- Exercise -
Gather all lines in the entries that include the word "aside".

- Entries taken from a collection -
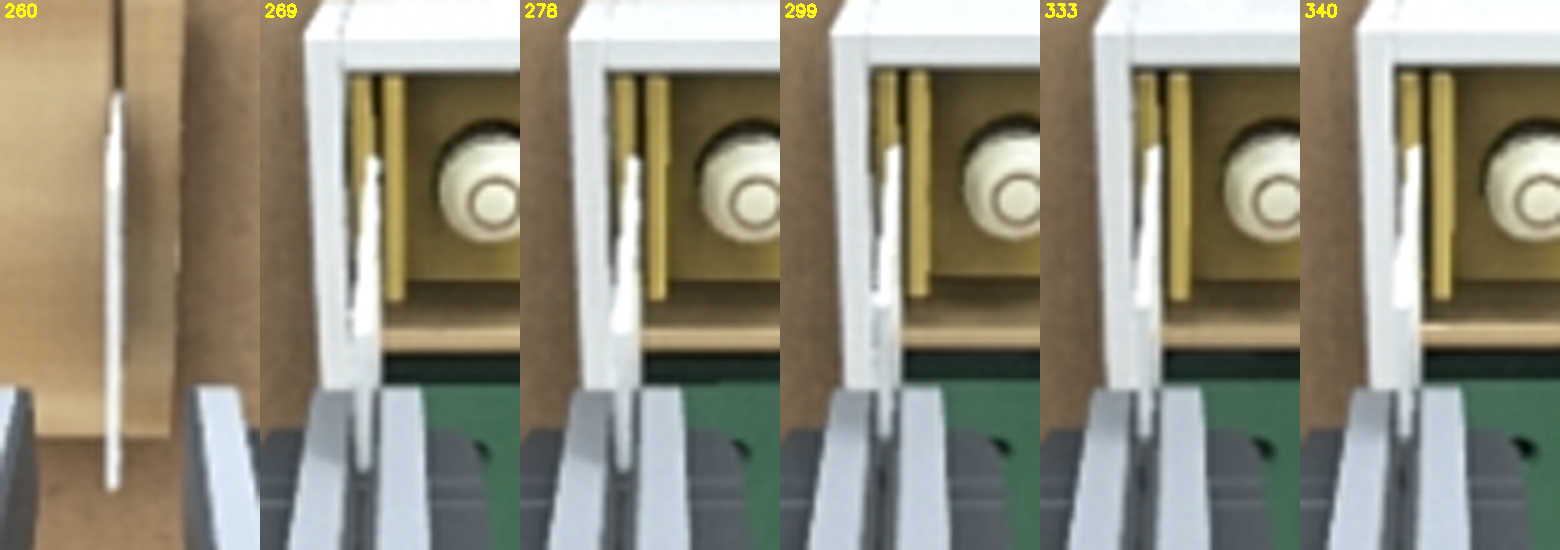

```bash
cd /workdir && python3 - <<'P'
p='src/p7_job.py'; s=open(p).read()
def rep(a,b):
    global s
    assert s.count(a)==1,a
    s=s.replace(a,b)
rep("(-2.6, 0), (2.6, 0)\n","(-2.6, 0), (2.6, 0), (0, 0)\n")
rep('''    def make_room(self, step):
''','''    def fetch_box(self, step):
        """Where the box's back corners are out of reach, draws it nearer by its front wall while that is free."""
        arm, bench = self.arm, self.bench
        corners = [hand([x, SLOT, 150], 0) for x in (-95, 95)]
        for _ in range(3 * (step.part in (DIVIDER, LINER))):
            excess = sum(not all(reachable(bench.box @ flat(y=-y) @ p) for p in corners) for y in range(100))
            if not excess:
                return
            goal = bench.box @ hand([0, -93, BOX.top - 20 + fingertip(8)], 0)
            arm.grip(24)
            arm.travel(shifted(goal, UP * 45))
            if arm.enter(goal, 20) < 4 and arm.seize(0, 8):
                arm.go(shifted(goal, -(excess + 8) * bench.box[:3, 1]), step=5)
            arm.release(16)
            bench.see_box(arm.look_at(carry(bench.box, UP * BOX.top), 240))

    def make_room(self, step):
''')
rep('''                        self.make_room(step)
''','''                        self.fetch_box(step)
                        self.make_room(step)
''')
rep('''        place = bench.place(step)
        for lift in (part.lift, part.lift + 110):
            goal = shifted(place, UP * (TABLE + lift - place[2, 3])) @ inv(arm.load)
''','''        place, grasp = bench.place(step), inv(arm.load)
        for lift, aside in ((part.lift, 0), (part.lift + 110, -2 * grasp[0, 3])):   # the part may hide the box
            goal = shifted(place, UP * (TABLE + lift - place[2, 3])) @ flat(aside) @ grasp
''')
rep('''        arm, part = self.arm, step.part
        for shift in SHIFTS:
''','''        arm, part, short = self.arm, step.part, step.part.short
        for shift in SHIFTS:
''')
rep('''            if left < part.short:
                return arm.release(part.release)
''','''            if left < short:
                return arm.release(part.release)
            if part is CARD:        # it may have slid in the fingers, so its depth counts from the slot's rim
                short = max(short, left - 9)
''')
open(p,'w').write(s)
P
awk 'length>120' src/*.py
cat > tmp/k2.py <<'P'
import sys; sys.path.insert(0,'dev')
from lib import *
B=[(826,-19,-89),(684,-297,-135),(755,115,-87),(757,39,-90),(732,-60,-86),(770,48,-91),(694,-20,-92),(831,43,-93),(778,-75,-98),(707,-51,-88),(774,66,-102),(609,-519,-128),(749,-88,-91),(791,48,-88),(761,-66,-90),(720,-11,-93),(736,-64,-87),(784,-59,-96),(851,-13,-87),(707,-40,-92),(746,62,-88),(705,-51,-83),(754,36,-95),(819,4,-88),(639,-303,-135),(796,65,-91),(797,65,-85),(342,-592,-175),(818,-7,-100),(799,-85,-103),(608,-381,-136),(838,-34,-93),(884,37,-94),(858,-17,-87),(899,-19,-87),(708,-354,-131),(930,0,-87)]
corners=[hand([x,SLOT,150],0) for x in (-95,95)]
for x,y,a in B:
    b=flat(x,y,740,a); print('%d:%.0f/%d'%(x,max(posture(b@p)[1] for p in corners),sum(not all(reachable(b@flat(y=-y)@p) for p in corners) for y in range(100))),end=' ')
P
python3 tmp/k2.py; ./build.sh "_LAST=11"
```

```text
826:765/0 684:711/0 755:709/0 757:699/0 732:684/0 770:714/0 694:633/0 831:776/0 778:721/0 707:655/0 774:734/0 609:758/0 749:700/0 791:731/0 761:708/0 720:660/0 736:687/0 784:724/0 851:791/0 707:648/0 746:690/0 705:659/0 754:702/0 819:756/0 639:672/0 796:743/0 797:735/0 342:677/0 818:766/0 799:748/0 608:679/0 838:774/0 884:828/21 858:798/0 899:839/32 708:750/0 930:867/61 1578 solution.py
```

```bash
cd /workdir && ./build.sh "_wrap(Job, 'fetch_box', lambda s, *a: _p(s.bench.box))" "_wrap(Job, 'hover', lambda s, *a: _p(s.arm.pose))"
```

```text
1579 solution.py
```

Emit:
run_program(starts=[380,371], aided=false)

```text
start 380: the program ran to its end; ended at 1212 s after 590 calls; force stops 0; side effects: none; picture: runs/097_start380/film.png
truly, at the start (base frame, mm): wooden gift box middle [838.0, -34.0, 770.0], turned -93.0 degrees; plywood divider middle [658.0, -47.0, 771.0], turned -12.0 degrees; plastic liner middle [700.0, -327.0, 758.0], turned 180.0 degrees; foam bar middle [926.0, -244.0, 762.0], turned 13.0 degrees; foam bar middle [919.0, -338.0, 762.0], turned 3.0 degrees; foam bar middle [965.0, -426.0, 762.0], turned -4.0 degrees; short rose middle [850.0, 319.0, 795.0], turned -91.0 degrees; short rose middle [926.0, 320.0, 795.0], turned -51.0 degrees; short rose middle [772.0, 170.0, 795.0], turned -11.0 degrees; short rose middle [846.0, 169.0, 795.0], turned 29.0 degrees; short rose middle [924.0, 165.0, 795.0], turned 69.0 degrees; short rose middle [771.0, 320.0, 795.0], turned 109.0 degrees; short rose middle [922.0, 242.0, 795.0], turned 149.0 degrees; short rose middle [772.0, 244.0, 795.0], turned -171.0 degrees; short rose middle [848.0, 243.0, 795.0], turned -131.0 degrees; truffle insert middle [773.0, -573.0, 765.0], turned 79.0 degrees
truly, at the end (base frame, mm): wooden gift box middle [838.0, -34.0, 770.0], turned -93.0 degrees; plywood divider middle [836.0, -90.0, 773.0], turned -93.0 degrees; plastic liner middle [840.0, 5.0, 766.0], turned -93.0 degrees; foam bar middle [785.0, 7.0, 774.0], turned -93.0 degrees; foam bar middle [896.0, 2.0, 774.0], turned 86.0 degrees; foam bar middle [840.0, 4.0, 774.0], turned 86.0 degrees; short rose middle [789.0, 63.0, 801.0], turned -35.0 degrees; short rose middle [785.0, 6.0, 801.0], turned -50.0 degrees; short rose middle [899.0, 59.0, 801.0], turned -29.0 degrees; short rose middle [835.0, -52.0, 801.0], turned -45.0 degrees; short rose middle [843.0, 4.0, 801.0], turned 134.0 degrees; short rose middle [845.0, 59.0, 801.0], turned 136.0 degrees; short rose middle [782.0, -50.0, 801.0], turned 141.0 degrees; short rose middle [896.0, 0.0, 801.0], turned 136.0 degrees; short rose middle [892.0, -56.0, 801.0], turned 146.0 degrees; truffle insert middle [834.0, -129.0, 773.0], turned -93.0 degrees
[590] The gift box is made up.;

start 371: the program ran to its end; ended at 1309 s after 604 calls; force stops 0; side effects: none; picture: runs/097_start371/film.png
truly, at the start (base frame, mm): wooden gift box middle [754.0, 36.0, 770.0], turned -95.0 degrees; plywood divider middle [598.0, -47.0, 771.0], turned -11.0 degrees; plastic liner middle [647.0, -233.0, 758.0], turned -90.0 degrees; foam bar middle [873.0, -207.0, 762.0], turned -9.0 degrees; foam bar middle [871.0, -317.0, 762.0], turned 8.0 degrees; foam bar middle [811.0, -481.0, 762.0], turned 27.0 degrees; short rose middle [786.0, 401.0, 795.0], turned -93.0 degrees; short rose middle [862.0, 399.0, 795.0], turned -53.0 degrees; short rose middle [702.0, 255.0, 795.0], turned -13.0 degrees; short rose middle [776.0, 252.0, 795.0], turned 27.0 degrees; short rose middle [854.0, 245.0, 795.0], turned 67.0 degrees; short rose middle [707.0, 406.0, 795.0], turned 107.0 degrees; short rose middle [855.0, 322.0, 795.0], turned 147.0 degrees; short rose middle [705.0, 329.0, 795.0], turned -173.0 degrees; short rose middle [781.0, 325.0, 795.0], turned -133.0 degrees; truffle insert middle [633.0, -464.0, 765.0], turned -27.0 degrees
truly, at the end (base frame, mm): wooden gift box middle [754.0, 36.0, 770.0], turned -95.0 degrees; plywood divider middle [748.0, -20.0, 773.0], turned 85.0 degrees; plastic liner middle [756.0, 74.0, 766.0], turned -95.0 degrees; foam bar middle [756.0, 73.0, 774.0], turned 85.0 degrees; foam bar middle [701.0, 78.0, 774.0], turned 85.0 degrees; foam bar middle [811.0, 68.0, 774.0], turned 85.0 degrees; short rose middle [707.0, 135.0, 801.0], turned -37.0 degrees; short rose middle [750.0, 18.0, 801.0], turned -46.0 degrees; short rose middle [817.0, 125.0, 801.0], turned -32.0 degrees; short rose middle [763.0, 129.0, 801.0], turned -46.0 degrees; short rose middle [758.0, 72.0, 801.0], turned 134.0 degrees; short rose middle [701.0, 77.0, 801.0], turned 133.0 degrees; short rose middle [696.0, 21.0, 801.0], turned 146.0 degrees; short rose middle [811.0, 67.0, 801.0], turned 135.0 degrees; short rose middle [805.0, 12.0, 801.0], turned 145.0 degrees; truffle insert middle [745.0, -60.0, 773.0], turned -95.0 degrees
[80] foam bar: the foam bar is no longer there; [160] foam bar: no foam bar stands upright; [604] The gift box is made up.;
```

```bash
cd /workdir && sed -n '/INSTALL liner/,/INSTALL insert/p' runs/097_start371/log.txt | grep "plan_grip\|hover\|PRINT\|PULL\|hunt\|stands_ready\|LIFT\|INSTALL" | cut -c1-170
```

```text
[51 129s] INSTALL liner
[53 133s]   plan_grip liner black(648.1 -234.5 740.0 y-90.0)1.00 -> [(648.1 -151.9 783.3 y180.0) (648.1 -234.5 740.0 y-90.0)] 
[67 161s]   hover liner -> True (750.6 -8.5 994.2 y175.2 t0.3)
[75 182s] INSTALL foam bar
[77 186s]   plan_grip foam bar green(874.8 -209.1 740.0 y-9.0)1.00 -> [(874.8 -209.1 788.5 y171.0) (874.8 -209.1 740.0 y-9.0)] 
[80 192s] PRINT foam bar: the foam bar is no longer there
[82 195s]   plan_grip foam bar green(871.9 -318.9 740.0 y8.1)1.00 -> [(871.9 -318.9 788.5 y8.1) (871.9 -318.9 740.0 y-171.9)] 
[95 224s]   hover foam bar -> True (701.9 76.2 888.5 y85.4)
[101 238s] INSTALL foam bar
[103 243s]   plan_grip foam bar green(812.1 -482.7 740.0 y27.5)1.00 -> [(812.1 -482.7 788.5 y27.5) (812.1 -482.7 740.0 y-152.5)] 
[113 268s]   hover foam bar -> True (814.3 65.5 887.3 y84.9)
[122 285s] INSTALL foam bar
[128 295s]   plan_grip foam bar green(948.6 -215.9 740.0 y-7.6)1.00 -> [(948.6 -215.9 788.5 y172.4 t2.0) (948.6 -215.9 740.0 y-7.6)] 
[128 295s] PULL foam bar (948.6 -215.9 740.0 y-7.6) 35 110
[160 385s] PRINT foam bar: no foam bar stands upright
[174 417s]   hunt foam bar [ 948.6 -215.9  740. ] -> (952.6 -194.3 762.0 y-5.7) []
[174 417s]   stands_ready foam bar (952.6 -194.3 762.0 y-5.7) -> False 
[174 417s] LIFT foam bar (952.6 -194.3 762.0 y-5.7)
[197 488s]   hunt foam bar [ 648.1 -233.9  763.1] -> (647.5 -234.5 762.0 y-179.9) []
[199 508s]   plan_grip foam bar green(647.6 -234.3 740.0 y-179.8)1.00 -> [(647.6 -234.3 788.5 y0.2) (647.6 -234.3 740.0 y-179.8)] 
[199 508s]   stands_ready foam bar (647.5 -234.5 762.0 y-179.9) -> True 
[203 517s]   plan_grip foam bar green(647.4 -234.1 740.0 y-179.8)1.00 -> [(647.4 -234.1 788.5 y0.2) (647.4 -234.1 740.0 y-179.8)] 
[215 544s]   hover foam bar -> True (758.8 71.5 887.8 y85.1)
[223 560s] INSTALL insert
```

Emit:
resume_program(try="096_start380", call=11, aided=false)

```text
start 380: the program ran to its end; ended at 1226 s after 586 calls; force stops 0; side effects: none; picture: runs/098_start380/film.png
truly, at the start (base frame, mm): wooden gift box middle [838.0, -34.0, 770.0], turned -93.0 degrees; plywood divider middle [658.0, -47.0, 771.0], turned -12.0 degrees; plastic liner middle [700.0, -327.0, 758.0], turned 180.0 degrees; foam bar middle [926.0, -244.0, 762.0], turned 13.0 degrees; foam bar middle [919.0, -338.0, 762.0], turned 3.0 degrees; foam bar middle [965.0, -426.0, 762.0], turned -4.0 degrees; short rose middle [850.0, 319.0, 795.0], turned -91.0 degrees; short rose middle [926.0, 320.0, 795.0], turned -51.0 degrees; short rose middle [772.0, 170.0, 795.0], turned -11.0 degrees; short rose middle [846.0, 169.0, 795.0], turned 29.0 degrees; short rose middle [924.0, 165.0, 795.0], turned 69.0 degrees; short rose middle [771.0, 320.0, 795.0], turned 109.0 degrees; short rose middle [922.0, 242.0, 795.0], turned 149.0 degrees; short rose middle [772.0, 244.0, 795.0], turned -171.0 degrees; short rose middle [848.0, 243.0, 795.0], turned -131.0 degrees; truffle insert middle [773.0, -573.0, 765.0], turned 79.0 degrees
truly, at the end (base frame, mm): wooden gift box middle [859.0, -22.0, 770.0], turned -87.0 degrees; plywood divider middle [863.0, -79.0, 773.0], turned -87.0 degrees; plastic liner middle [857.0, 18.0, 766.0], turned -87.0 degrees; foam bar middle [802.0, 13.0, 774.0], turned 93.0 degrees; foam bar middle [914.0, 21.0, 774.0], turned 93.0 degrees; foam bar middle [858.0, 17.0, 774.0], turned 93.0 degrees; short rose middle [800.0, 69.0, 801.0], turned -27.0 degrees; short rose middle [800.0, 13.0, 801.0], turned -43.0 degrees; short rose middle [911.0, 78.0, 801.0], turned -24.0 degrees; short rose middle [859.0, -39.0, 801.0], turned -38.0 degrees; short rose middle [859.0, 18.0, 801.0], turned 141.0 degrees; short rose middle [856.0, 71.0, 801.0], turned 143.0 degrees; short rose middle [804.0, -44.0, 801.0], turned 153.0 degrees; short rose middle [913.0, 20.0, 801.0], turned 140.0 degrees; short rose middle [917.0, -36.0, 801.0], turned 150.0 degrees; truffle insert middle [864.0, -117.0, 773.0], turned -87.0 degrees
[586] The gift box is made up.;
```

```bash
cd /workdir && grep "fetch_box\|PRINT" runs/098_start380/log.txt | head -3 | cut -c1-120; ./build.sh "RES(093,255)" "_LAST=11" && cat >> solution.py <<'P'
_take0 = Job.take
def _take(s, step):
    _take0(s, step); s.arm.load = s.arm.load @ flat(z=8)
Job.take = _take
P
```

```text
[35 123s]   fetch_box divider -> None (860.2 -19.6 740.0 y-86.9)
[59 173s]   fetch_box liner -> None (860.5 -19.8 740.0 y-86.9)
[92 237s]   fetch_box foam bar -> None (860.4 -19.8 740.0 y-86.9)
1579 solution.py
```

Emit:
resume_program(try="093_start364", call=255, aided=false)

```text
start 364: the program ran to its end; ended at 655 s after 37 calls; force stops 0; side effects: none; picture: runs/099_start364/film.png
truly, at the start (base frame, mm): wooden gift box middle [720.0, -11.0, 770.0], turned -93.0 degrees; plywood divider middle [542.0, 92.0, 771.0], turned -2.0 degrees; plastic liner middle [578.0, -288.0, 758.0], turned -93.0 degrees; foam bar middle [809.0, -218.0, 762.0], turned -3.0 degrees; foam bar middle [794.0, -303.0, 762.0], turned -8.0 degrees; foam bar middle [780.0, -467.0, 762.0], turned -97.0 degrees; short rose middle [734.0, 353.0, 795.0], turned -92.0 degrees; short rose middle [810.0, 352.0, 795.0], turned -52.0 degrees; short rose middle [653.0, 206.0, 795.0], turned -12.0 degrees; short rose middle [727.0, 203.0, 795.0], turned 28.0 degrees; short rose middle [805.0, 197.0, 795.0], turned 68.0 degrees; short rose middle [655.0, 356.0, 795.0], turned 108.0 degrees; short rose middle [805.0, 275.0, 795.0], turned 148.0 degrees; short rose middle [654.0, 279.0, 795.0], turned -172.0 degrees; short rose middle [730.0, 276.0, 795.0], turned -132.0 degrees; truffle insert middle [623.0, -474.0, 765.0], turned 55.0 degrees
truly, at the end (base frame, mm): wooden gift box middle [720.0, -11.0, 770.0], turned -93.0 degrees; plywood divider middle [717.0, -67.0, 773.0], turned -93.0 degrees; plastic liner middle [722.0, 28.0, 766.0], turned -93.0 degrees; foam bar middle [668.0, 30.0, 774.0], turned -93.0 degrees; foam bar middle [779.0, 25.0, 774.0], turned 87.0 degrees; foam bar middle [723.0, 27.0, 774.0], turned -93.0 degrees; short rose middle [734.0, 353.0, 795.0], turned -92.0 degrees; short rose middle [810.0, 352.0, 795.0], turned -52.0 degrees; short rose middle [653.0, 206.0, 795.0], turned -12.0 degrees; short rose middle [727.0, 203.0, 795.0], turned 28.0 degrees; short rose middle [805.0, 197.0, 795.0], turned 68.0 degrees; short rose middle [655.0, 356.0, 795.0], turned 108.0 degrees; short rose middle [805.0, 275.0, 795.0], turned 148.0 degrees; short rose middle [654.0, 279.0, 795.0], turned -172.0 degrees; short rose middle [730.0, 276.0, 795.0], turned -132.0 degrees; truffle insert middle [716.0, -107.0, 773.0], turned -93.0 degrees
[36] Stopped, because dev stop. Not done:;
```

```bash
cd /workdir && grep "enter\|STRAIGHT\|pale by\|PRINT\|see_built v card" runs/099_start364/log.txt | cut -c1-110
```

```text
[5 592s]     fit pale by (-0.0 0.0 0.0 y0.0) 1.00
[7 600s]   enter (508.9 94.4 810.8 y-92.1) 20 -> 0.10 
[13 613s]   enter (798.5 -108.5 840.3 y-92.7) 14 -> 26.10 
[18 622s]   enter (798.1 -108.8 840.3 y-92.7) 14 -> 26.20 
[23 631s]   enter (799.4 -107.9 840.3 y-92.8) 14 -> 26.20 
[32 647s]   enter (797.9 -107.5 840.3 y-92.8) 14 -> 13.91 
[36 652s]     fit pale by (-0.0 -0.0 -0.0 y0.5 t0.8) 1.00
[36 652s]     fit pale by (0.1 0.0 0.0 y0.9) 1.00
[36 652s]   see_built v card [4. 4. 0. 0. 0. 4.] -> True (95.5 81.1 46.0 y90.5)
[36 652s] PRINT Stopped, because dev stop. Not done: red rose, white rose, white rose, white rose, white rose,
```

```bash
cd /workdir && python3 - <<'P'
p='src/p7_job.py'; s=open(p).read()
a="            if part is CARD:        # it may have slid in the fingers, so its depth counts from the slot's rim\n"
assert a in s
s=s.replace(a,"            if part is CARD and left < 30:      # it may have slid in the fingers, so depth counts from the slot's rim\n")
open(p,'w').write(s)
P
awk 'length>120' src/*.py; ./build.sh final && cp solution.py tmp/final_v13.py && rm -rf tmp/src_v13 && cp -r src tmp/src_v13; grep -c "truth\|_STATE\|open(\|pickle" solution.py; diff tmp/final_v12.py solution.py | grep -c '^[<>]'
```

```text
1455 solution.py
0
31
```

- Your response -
        for lift, aside in ((part.lift, 0), (part.lift + 110, -2 * grasp[0, 3])):   # the part may hide the box
            goal = shifted(place, UP * (TABLE + lift - place[2, 3])) @ flat(aside) @ grasp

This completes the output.